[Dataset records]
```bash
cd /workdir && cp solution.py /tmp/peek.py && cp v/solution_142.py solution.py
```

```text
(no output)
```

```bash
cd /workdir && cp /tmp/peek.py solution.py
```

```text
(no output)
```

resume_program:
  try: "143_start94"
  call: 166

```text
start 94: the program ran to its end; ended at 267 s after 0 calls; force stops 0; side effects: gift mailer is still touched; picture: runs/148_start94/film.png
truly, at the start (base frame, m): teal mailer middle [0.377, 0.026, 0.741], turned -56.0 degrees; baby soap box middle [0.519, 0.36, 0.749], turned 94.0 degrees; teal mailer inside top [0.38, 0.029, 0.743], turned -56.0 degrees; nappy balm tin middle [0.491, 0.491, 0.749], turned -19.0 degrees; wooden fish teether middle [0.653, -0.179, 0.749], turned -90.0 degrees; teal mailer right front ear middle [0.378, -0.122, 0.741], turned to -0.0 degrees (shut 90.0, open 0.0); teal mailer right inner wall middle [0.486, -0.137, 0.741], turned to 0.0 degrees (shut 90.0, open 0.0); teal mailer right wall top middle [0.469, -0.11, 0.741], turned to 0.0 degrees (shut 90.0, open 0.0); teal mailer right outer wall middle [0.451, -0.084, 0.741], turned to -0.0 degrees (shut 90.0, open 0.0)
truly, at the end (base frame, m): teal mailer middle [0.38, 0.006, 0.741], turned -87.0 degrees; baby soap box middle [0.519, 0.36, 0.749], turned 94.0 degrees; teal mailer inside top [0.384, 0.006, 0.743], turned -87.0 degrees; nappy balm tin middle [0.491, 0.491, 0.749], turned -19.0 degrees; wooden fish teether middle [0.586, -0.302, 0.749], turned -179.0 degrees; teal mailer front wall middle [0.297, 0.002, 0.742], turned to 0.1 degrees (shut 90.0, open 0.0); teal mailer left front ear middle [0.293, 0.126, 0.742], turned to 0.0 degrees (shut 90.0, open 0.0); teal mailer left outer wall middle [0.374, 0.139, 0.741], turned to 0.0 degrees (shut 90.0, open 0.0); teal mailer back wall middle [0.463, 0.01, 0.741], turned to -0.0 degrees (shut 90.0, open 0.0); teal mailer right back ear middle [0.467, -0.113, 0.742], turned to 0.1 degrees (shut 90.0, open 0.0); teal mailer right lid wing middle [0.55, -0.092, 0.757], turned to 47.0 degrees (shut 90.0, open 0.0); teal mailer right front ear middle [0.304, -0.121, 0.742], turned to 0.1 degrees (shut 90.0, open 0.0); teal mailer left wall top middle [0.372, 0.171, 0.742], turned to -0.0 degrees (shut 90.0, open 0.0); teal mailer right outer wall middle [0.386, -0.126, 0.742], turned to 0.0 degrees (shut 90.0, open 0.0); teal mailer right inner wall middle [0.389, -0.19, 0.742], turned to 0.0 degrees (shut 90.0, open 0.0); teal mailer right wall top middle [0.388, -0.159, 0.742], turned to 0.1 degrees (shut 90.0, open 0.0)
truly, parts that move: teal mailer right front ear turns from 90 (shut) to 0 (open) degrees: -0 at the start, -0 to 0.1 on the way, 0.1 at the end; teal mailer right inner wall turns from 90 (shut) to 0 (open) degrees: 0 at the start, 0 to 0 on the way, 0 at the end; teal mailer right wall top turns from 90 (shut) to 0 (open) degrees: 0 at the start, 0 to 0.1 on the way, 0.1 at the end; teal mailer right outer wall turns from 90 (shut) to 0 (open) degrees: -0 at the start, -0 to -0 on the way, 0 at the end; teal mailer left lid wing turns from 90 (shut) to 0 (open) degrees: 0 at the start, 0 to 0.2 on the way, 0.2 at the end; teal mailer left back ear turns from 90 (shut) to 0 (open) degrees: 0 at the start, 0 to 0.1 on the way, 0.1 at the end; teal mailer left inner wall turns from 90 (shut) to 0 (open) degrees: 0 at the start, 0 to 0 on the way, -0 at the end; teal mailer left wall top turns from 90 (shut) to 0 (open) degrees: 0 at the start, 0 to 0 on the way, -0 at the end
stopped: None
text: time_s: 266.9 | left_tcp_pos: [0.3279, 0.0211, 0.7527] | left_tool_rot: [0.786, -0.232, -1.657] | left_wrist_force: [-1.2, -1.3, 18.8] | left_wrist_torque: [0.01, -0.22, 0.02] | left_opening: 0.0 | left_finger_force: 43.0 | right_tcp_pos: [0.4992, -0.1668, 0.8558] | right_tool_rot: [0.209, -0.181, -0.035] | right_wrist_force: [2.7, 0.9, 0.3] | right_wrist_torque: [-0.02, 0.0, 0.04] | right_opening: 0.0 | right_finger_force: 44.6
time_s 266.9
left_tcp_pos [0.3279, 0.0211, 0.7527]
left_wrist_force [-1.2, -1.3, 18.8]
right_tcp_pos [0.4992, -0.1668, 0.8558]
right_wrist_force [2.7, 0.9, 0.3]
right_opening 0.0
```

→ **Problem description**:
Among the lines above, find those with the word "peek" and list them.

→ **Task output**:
cd /workdir && cp solution.py /tmp/peek.py && cp v/solution_142.py solution.py
cd /workdir && cp /tmp/peek.py solution.py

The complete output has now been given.